Education nationale, inconscience nationale
Un sondage qui a dû combler d’aise de Villiers, Le Pen, Chevènement et Cie : les jeunes de 18 à 30 ans seraient seulement 7% à se sentir européens, contre 77% à se sentir français (sondage Louis-Harris pour Libération, 29/06/05). Curieusement, d’ailleurs, le quotidien en question, dans son enquête sur le thème « Pourquoi les moins de 30 ans boudent l’Europe », ne s’arrête pas sur ces chiffres, se contentant d’enfoncer les portes ouvertes : le vote non majoritaire dans cette classe d’âge lors du récent referendum s’expliquant, pour les journalistes, par un déficit de démocratie des institutions européennes, la dénonciation de la bureaucratie bruxelloise ou le manque d’épaisseur sociale du traité constitutionnel.
Mais que plus de ¾ des jeunes affirment sans sourciller se sentir « surtout » ou « seulement » français ne semble intéresser personne, comme si la chose allait de soi, comme si c’était dans la nature humaine de s’identifier à une nation. Alors que cette identification est tout ce qu’on veut, sauf spontanée, puisqu’elle est d’abord le résultat d’une éducation qualifiée de « nationale », d’un système scolaire qui n’a jamais fait mystère de ses prétentions à manipuler de jeunes consciences.

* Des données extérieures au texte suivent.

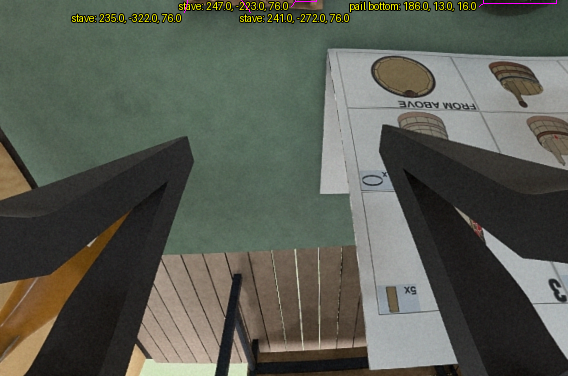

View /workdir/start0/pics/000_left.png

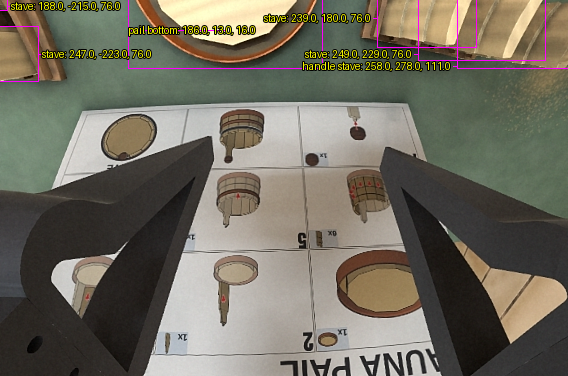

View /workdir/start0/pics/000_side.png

C’est à partir de l’âge de 7-8 ans que l’on commence à se « sentir français », tout simplement parce que l’émergence d’une conscience nationale est l’un des objectifs des programmes scolaires obligatoires de l’école élémentaire. Nul, parmi les enfants de cet âge, comme, plus tard, parmi les adultes, n’est évidemment en mesure de donner un contenu à cette identité. Se « sentir français » ? Mais encore ? Si l’on choisissait de faire naître chez l’enfant une « conscience européenne » ou une « conscience mondiale », nul doute que, quelques années plus tard, 77% des jeunes se sentiraient alors européens ou citoyens du monde. Ce qui nous éviterait alors les crispations bêtement chauvines et xénophobes qui s’expriment aujourd’hui sans retenue.
Au cours de la campagne referendaire, on a beaucoup entendu Chevènement et ses amis socialistes-nationaux se moquer de l’inexistence d’une conscience européenne, feignant d’ignorer que le renforcement de l’histoire nationale dans le système éducatif – histoire à dominante guerrière, avec ses références constantes aux « grands hommes qui ont fait la France » – remontait à une vingtaine d’années en arrière, époque où Chevènement lui-même, en tant que ministre de l’Education nationale, avait remodelé les programmes scolaires dans le sens de ses fantasmes ; la Marseillaise à l’école, c’était déjà lui. Les 77% de jeunes à se sentir, selon la formule lepeniste, « français d’abord », ont tous en commun d’avoir été formatés dans les écoles de la république, pour ne jamais avoir à s’interroger sur ce concept d’identité nationale, pour le préserver de toute critique, pour ne jamais le remettre en cause.
Dans cette optique, on peut penser que ce ne sont pas des préoccupations altruistes, de justice sociale ou des sentiments de solidarité avec le monde qui ont guidé les jeunes, majoritairement, dans leur choix du 29 mai : comme leurs aînés, il se sentent donc français. C’est tout et c’est franchement débile.